Reading and imagining the story from the father’s perspective frustrates our understanding of justice, fairness, and grace. We want people to be punished for their mistakes, we want them to grovel when they’ve wronged us, we want payment for our suffering.

We don’t want to welcome the prodigal home. We want to be rid of the people who drive us crazy. We don’t want to waste our time on someone who might disappear again. We want to honor the good people who have been with us. We don’t want parties for sinners. We want celebrations for saints.

And then Jesus tells this story about the Loving Father and everything gets flipped upside down.

The power of this parable is not the good and warm and fuzzy feelings we have when we hear it, but in God’s love being so strong that it can offend us. God’s forgiveness and mercy is so powerful that it is beyond our ability to understand. God truly loves the unlovable, forgives the unforgivable, and welcomes us whenever we stray away.

God’s love is weird. And we would do well to remember that. Not to belittle God’s love into a line on a Hallmark card, but to be offended by how God could love the people we hate. Not to limit God’s love to the people in the pews next to us, but get angry that God even loves the people who sleep in on Sunday mornings. Not to assume that God only loves Christians, but to be offended by the truth: For God so loved the world that he gave his only begotten Son.

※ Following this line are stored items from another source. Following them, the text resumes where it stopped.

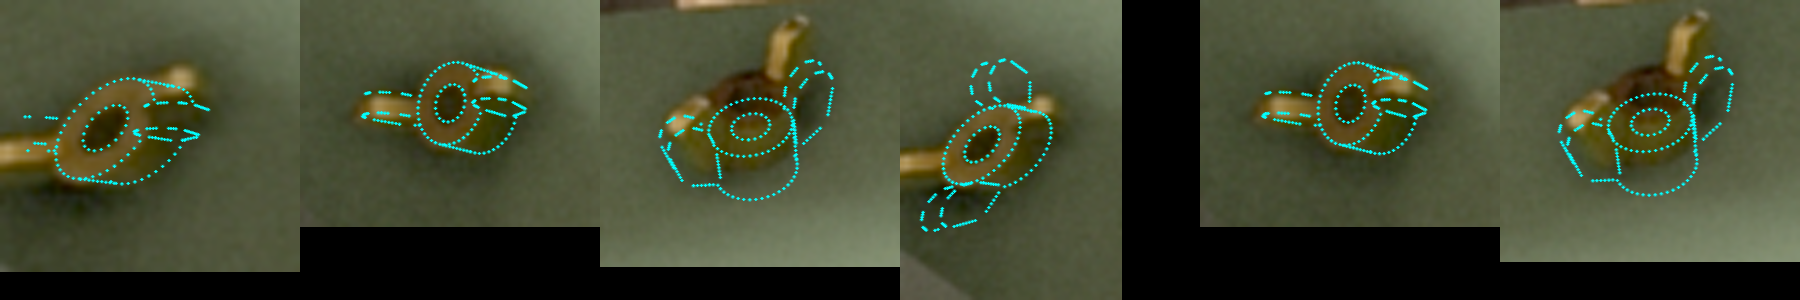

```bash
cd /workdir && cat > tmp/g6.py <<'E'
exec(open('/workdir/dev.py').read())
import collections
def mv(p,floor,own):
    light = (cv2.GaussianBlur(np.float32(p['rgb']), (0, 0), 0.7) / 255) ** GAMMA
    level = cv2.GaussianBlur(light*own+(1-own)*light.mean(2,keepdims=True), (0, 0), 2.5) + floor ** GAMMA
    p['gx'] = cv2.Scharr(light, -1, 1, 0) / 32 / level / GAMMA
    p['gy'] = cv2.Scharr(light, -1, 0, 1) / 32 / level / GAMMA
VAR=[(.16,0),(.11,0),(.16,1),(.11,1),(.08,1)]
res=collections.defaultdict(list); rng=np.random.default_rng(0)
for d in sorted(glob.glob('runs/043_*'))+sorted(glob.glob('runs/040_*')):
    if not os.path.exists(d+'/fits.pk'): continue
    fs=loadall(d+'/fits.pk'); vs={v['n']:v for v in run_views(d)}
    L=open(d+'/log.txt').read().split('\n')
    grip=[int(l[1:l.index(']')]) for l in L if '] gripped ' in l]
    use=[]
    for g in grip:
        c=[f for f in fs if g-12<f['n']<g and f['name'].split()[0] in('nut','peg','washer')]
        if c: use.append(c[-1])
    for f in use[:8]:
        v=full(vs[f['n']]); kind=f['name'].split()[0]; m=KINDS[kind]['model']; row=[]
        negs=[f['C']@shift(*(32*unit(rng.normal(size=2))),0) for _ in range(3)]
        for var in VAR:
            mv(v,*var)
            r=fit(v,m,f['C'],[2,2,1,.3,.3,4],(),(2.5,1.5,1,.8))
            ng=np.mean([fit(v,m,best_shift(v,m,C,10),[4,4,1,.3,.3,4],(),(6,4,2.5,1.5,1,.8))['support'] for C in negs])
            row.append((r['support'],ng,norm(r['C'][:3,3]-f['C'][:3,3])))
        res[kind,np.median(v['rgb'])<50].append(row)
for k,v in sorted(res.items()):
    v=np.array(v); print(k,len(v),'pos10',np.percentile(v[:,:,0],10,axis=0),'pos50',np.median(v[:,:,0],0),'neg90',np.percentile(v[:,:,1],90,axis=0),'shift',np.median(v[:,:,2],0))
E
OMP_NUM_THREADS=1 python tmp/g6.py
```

The parable of the Loving Father will forever frustrate and offend our sensibilities precisely because God’s grace is offered to all, and all really means all.

 

 

Responding:

We are going to try something a little weird. I want us to take a moment to think about someone that absolutely drives us crazy. It might be a neighbor who is forever frustrating our understanding of decency. Or maybe it is someone in our family that always takes everything too far. Or maybe it is one of the candidates running for president this year. Just think of someone who you can’t stand. Picture them in your mind. And then I want you to think about them walking into our sanctuary right now and pummeling them with loves and kisses. I want you to imagine grabbing them by the hand and dancing around the sanctuary in the midst of the greatest party you’ve ever attended.

Because in a moment we are going to put on some music, and we are going to dance like we’ve never danced before. We are going to break out of our pews and boogey up and down the church. And it is going to be weird and uncomfortable, it is going to upend our ideas of what church should be like, because sometimes God’s grace should be offensive.